Yep that's good, symmetry.

EDIT: Proof there's no more?

EDIT2: Whoops, 4 != 5
 
EDIT: Proof there's no more?

(I) a^3 = b^3 + c^3 + 12a
(II) a^2 = 5*(b+c)

a,b and c are >=1

that means that according to (I) a > b

Let us assume that b >= c (the argument for c >= b is the same)
For (b+c) = 20, a = 10, but b >= 10, so a > b isn't true.

Because da/db < 1, a < b for all a > 10. That means there cannot be any solutions for a >= 10.

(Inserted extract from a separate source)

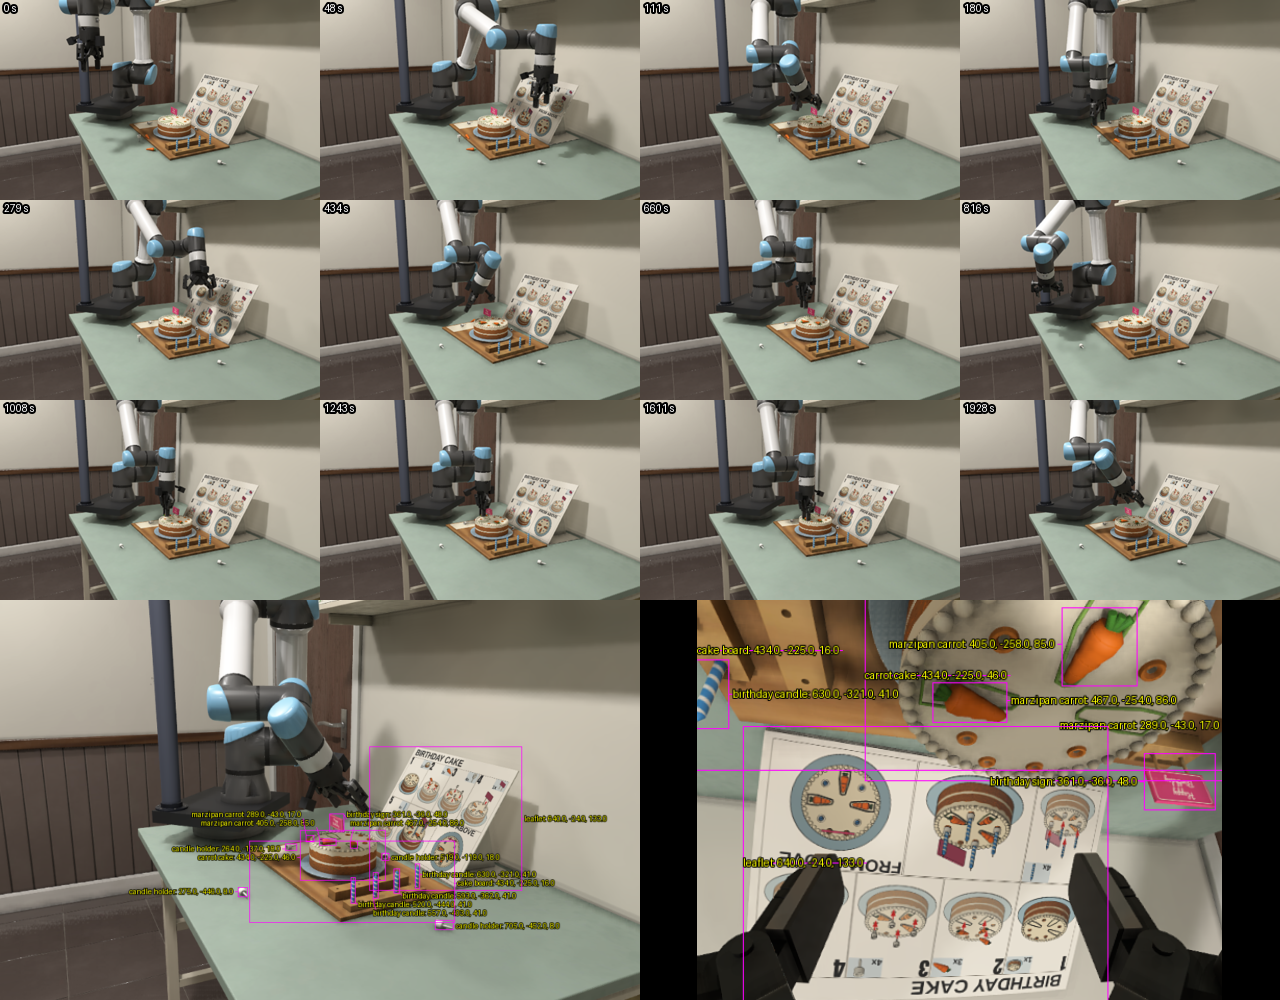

As trying out any combination with b,c < a < 10 (okay...I didn't do that, I asked Mathematica :mischief:) doesn't yield any other solution, but those two, there are no more than 2 solutions.
 
:thumbsup: Uppi has got it.

How to get there: a^2 is divisible by 5 -> a is divisible by 5 en b+c is divisble by 5.
From the first equation: a > b and a > c so 2a > b+c so a^2 = 5(b+c) < 10a so a<10, so a = 5 and b+c=5. Now there's 5 possible solutions, trying them gives 2 correct solutions.
 
A factory makes tables of 40 x 40 cm^2, the top is made out of 4 identical tiles of 20 x 20 cm^2. These tiles are asymmetrical (imagine they contain an arrow pointing in a direction). By rotating these tiles, different tables can be made. For example:

up up
down down

However, some of these possibilities are identical, for example, the table

up up
down down

is identical to the table

left right
left right

by rotating it 90 degrees. How many unique tables can this company make?